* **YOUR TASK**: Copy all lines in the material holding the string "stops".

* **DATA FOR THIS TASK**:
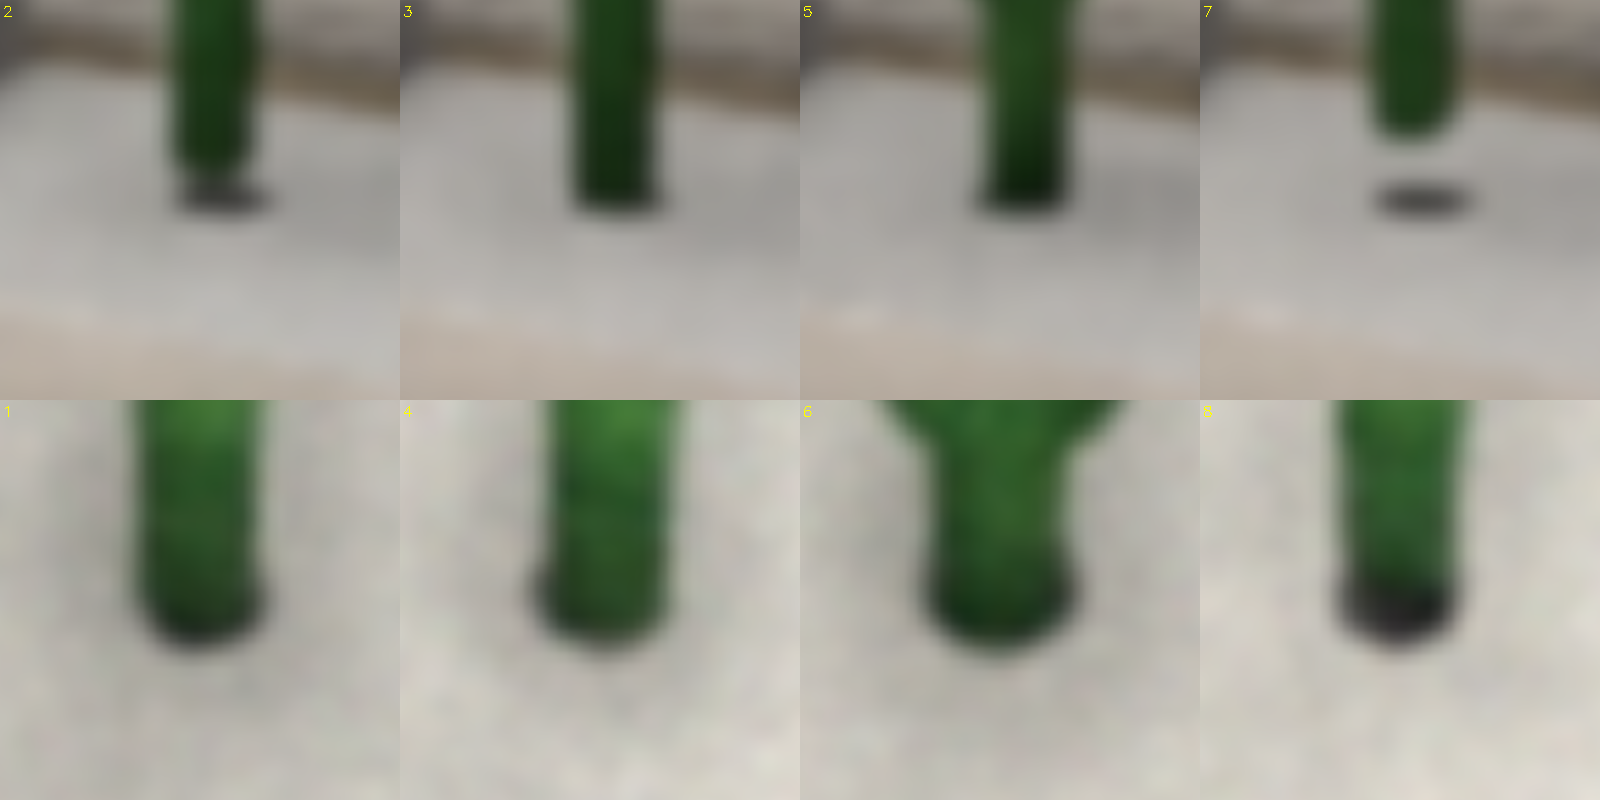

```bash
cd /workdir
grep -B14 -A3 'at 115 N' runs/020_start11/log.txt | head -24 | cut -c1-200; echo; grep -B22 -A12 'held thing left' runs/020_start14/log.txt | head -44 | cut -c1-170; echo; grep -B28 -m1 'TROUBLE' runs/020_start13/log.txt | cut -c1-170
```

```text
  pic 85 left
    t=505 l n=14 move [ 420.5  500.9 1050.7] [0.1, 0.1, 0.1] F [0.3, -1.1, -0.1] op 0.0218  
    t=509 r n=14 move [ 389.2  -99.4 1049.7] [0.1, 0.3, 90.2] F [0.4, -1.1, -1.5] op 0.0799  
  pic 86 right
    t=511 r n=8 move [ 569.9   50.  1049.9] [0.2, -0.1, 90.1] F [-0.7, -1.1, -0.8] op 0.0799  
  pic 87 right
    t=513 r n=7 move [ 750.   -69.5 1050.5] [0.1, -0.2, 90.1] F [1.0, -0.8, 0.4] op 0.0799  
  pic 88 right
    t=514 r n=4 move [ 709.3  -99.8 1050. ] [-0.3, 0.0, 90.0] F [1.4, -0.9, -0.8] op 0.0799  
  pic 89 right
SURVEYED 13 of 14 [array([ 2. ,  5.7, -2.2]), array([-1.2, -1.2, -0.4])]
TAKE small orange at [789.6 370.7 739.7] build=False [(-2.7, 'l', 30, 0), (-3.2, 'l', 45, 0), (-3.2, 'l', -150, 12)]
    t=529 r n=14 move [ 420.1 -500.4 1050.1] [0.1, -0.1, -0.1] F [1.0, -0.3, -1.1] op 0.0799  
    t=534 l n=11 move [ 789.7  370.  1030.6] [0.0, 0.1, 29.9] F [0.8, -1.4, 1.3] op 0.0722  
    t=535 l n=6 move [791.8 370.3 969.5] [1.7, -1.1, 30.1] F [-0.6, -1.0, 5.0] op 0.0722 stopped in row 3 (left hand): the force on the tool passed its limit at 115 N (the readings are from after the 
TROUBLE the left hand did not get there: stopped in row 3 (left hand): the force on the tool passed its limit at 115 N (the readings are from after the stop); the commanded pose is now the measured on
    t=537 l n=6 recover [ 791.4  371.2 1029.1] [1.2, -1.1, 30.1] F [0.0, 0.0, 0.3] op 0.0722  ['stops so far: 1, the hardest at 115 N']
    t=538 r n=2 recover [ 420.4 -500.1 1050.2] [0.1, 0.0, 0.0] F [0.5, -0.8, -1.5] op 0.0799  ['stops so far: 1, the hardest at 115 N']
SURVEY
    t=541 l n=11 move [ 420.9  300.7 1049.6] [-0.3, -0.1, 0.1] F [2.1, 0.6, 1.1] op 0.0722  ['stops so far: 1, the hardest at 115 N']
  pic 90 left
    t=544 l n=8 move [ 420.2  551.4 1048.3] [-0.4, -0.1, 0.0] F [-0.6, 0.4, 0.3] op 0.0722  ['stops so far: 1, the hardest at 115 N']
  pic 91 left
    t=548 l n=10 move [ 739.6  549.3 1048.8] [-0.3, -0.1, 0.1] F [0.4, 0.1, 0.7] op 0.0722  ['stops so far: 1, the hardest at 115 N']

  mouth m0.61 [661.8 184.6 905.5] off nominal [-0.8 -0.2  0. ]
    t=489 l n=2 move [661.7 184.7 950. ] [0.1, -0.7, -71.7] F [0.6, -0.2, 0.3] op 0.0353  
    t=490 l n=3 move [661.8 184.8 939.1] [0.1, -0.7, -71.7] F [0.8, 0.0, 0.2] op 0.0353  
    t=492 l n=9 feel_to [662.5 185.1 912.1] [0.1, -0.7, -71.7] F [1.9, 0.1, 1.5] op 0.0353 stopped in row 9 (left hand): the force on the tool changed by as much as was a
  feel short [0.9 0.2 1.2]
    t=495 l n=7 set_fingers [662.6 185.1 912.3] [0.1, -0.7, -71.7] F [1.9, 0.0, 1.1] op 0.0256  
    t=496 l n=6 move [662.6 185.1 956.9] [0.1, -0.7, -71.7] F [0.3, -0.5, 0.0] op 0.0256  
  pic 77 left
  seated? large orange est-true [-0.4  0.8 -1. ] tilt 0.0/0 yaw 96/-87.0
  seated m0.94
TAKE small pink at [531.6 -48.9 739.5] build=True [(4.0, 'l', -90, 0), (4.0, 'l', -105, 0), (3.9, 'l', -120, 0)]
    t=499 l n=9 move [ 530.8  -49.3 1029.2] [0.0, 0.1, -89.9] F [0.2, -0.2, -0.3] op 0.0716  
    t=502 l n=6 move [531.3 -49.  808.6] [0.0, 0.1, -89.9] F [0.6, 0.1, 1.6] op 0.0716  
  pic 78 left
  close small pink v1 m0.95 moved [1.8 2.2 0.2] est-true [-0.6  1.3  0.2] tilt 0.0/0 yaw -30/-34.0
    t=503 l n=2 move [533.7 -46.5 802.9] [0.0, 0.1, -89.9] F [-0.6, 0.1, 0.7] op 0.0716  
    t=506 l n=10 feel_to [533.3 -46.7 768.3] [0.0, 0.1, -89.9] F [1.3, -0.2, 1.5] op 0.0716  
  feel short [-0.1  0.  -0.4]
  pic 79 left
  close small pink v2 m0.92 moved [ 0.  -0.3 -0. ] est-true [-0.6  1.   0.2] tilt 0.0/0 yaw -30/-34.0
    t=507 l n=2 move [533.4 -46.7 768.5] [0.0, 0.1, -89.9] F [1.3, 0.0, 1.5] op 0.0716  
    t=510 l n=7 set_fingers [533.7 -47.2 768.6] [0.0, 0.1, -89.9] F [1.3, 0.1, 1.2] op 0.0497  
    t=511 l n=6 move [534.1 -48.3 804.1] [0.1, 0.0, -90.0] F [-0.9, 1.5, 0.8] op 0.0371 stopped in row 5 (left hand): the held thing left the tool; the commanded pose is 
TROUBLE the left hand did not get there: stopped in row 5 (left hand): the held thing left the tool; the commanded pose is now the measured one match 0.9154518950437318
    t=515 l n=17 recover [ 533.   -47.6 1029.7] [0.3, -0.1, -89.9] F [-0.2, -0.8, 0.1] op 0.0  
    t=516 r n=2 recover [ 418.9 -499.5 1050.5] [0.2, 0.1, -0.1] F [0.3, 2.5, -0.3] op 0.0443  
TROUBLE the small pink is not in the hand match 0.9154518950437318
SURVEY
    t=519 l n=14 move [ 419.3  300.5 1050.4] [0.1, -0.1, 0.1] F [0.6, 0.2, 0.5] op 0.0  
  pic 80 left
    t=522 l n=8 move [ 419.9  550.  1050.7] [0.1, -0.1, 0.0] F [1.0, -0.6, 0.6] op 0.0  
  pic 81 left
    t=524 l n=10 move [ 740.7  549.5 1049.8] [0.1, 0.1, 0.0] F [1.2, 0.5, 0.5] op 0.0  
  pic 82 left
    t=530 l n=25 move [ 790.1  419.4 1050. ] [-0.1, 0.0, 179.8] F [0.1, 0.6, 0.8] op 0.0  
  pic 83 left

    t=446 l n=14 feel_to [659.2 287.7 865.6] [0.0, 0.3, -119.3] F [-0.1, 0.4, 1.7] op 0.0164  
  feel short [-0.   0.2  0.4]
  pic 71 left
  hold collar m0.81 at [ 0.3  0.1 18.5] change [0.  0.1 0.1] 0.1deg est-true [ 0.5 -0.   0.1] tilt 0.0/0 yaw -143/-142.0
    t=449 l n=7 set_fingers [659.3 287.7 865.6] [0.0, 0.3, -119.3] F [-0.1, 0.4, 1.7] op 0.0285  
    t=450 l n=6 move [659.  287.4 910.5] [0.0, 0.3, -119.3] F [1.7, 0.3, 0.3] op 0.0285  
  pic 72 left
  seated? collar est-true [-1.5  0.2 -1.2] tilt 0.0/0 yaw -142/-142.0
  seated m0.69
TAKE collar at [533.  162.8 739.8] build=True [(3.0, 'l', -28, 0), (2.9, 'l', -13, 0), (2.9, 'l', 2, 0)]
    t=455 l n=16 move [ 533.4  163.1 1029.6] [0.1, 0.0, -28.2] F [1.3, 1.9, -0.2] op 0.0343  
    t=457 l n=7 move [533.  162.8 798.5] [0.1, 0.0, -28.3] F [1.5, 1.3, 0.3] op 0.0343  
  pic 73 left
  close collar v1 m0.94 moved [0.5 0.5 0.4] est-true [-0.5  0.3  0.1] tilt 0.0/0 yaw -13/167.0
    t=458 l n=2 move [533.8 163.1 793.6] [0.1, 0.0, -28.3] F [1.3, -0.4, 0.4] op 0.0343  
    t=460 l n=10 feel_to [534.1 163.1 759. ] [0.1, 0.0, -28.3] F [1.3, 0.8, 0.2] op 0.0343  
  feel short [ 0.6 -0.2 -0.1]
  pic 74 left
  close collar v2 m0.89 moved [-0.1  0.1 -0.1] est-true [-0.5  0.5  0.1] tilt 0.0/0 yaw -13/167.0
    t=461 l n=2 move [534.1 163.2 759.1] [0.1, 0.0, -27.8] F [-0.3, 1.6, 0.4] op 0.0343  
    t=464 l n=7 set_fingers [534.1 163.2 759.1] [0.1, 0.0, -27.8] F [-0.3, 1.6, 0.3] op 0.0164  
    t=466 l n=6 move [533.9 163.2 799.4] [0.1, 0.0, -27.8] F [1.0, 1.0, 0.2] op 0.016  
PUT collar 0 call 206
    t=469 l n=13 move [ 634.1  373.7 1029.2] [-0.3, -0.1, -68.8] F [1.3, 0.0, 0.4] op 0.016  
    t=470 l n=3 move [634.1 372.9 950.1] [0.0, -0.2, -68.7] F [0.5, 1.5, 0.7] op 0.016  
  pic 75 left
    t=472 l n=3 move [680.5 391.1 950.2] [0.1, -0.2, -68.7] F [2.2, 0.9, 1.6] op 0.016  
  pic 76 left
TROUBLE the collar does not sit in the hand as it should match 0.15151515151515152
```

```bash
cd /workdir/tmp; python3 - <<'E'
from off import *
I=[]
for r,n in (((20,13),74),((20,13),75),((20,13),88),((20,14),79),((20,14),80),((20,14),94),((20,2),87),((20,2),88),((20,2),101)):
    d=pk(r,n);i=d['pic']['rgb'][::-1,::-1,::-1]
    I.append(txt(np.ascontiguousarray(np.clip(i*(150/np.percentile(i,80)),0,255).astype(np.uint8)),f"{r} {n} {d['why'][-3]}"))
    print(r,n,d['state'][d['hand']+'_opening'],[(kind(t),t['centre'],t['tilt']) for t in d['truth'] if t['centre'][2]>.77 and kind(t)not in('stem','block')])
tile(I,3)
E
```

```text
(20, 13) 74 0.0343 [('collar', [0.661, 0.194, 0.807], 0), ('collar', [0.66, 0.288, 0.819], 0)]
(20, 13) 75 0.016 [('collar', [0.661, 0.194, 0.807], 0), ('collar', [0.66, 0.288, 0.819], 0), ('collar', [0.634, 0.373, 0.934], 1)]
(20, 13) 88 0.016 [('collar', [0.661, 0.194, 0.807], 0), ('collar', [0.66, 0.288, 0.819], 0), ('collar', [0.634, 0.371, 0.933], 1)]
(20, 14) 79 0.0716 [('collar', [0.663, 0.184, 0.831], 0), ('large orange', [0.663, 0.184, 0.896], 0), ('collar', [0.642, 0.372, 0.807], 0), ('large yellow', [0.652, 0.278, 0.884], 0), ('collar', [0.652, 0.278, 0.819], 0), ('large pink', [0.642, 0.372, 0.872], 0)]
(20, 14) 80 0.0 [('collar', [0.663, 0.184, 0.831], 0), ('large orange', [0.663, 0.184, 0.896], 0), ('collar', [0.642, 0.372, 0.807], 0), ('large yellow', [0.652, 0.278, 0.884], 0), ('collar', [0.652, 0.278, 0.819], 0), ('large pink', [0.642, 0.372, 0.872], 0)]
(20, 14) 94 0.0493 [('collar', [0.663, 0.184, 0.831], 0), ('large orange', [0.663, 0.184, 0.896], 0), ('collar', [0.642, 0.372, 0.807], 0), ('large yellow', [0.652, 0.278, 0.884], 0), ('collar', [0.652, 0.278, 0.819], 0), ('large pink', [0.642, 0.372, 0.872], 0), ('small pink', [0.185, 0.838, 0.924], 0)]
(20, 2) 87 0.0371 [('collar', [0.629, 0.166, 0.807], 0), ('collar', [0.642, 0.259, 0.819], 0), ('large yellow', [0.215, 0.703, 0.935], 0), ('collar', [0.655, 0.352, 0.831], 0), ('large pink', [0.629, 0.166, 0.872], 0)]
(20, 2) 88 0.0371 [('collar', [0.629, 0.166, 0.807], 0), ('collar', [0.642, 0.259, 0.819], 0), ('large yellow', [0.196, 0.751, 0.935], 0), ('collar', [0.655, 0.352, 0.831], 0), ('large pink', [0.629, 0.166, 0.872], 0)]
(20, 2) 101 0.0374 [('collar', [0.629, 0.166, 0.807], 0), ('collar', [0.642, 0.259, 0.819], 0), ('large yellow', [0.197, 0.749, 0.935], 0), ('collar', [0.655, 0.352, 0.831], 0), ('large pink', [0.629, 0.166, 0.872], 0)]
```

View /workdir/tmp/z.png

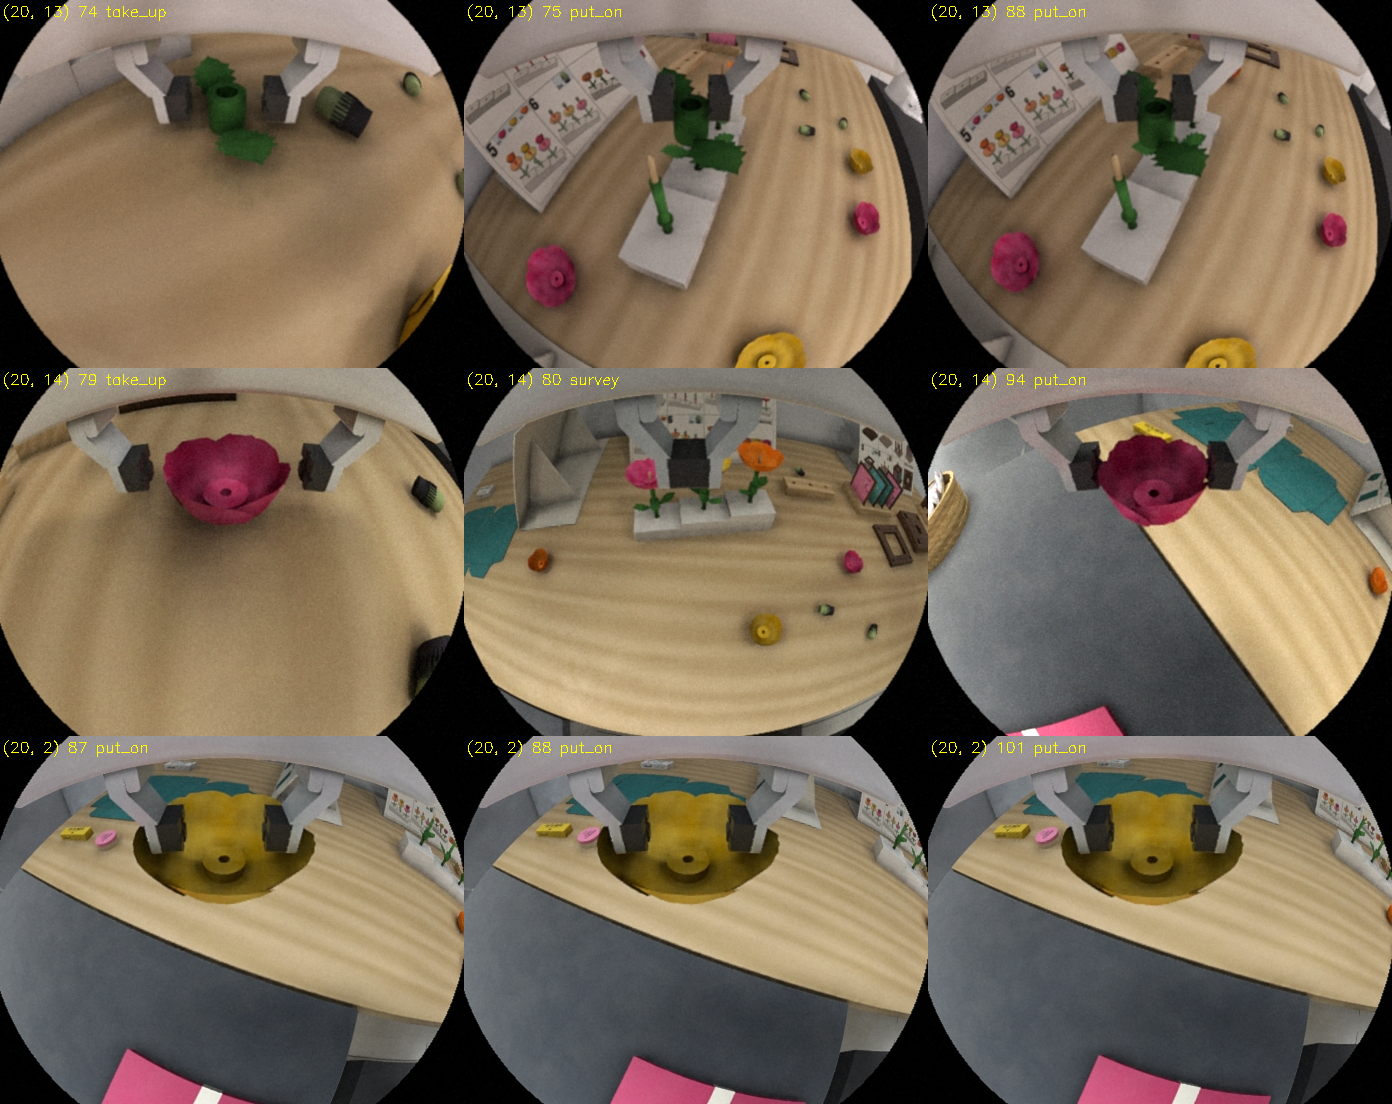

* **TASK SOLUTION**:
    t=537 l n=6 recover [ 791.4  371.2 1029.1] [1.2, -1.1, 30.1] F [0.0, 0.0, 0.3] op 0.0722  ['stops so far: 1, the hardest at 115 N']
    t=538 r n=2 recover [ 420.4 -500.1 1050.2] [0.1, 0.0, 0.0] F [0.5, -0.8, -1.5] op 0.0799  ['stops so far: 1, the hardest at 115 N']
    t=541 l n=11 move [ 420.9  300.7 1049.6] [-0.3, -0.1, 0.1] F [2.1, 0.6, 1.1] op 0.0722  ['stops so far: 1, the hardest at 115 N']
    t=544 l n=8 move [ 420.2  551.4 1048.3] [-0.4, -0.1, 0.0] F [-0.6, 0.4, 0.3] op 0.0722  ['stops so far: 1, the hardest at 115 N']
    t=548 l n=10 move [ 739.6  549.3 1048.8] [-0.3, -0.1, 0.1] F [0.4, 0.1, 0.7] op 0.0722  ['stops so far: 1, the hardest at 115 N']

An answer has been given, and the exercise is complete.